What are the fees to trade on Derive?

Fees on Derive differ if you are are maker (i.e., you put out a resting limit order that is filled) or if you are a taker (i.e., you buy or sell against an existing order); takers pay a base fee of $0.50 per order, regardless of order size. The fees also differ by instrument (options vs. perps) and are set out in the table below:

Instrument

Maker

Taker

Perp

0.01% x notional volume

$0.1 base fee + 0.06% x notional volume

Option

0.03% x notional volume

$0.5 base fee + 0.04% x notional volume

Option fees are capped at 12.5% of the value of the option.

Examples:

  1. Alice buys 2 ETH $2,000 puts against an existing order on the book, with the spot price at $2,200. The fee charged: $0.50 + (0.0004% * $4,400) = $2.26.
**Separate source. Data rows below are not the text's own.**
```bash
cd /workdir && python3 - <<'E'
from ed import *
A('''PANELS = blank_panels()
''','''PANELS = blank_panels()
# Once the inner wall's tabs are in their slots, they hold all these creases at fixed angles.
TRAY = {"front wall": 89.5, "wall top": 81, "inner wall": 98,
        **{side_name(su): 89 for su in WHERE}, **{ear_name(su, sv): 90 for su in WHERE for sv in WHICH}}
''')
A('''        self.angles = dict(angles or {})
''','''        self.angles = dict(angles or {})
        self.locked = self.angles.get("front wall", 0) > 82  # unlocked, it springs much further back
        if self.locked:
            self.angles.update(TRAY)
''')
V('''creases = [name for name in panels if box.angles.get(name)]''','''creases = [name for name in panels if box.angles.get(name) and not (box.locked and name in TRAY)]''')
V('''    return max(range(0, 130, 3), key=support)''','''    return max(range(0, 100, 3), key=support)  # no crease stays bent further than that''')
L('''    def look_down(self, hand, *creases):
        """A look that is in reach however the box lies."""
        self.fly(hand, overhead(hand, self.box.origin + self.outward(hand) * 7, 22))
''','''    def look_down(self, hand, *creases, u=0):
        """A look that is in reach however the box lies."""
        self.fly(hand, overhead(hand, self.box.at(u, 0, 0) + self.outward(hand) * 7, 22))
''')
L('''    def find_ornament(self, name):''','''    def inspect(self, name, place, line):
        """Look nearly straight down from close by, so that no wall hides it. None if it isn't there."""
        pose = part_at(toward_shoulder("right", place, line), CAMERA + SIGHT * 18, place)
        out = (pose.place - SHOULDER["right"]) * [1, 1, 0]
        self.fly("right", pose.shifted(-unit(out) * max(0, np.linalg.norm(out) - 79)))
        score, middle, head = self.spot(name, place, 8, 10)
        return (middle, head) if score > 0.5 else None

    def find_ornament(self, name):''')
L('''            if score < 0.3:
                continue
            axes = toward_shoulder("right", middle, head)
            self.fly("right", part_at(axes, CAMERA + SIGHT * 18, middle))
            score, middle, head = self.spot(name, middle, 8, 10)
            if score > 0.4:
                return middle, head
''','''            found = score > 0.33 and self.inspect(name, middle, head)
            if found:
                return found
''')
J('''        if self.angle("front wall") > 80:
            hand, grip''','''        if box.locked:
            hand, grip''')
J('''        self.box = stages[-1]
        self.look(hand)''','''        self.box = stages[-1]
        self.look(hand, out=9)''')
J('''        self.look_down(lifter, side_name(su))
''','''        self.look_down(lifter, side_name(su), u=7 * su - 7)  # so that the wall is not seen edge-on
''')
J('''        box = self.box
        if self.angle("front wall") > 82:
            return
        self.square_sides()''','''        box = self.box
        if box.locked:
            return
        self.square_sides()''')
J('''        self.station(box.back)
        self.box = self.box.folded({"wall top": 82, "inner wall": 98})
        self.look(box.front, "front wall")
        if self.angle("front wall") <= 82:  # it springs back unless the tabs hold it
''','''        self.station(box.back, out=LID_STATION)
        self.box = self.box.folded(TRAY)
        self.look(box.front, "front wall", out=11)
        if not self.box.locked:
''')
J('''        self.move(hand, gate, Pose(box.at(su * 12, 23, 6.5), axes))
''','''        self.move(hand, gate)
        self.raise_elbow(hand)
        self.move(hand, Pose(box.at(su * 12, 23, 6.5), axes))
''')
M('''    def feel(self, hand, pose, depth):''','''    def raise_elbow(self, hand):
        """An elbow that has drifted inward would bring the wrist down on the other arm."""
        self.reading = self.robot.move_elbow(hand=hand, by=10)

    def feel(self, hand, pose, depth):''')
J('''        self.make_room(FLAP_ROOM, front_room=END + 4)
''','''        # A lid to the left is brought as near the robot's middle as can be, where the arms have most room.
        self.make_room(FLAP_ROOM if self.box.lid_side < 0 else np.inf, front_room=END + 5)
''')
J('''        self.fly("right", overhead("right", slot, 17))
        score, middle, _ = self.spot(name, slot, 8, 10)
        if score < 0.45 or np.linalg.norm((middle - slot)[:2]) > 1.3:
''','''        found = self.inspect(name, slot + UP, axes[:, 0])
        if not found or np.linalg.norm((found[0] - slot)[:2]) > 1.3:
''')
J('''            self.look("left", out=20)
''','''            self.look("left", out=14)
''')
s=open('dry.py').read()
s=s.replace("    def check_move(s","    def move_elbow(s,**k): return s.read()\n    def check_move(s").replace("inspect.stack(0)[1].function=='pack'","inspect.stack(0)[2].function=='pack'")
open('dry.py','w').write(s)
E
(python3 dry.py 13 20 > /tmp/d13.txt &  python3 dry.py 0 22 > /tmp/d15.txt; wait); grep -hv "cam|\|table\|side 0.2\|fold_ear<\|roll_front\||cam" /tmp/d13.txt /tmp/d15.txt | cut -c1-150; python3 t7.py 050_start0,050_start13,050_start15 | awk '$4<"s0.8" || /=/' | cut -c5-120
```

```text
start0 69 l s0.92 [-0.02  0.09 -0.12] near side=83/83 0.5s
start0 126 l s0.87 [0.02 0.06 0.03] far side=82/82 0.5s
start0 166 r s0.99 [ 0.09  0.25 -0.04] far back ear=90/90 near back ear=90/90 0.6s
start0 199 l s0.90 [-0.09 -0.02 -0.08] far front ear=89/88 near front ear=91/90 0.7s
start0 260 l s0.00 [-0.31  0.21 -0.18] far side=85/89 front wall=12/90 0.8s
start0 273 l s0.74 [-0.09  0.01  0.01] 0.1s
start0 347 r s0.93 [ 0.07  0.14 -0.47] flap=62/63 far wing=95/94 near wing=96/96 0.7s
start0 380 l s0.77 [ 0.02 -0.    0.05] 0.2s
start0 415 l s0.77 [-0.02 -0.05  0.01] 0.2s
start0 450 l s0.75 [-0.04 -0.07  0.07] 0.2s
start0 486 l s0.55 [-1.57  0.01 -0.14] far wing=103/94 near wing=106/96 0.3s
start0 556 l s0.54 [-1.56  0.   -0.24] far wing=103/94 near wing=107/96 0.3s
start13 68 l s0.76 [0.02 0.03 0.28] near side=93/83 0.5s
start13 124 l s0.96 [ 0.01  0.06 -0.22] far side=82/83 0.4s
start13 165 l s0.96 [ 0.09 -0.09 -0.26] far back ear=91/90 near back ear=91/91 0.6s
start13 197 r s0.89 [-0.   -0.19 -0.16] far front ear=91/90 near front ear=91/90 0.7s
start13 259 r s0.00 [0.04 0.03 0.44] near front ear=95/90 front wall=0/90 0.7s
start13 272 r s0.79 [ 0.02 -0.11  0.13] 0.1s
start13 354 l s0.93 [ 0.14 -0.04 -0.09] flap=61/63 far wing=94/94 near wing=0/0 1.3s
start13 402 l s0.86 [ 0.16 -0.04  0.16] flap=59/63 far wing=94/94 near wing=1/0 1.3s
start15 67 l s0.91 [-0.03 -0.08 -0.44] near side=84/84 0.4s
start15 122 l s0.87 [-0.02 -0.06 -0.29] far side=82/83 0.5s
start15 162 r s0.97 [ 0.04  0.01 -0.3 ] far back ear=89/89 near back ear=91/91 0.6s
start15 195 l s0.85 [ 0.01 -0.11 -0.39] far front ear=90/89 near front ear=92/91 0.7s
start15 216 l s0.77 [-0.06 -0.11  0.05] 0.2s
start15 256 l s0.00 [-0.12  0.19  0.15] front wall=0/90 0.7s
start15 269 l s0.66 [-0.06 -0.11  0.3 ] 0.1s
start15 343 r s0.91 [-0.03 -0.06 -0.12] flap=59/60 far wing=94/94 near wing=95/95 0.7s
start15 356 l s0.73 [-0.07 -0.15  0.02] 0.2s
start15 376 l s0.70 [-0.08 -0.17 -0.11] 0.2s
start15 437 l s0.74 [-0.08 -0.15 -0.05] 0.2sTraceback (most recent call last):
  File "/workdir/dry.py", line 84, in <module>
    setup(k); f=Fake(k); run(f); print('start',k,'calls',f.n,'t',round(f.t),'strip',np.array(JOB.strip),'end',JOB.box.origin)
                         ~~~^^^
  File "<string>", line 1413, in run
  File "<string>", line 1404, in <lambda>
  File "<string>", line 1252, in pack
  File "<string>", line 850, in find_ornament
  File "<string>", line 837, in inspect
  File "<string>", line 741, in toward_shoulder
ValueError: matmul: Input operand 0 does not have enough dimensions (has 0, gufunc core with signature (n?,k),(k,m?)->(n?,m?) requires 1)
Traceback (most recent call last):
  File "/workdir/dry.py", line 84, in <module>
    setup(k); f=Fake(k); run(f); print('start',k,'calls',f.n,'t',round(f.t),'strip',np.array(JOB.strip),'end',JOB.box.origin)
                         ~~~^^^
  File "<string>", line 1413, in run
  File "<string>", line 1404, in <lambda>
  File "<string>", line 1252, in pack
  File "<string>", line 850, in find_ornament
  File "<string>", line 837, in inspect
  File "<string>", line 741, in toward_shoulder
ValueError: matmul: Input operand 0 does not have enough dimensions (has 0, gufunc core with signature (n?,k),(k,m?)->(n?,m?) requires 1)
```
  2. Bob submits an order to short 0.1 BTC perp and later gets filled by Charlie, with the spot price at $43,000. The fees charged:

    • To Bob (Maker): 0.0001% * $4,300 = $0.43.

    • To Charlie (Taker): $0.10 + (0.0006% * $4,300) = $2.68.

What are the fees if I get liquidated?

If a user's position is liquidated, a liquidation fee is levied. The fee is 10% of the liquidated portfolio value, marked to market.

Examples:

  1. Alice has a $10,000 portfolio (marked-to-market) and is below her maintenance margin requirements. If 20% of her portfolio is liquidated to bring her account above maintenance margin, her fee will be 10% x $2,000 = $200.

Other Fees

Interest on Borrowed USDC: Interest charged on the debit balance of borrowed USDC, i.e. the fee only applies if your account has a negative cash component. This is charged according to a utilisation curve, similar to the one in use in AAVE (the more negative cash in the system, the higher the interest rate). Derive charges a spread on the long/short balance in the system.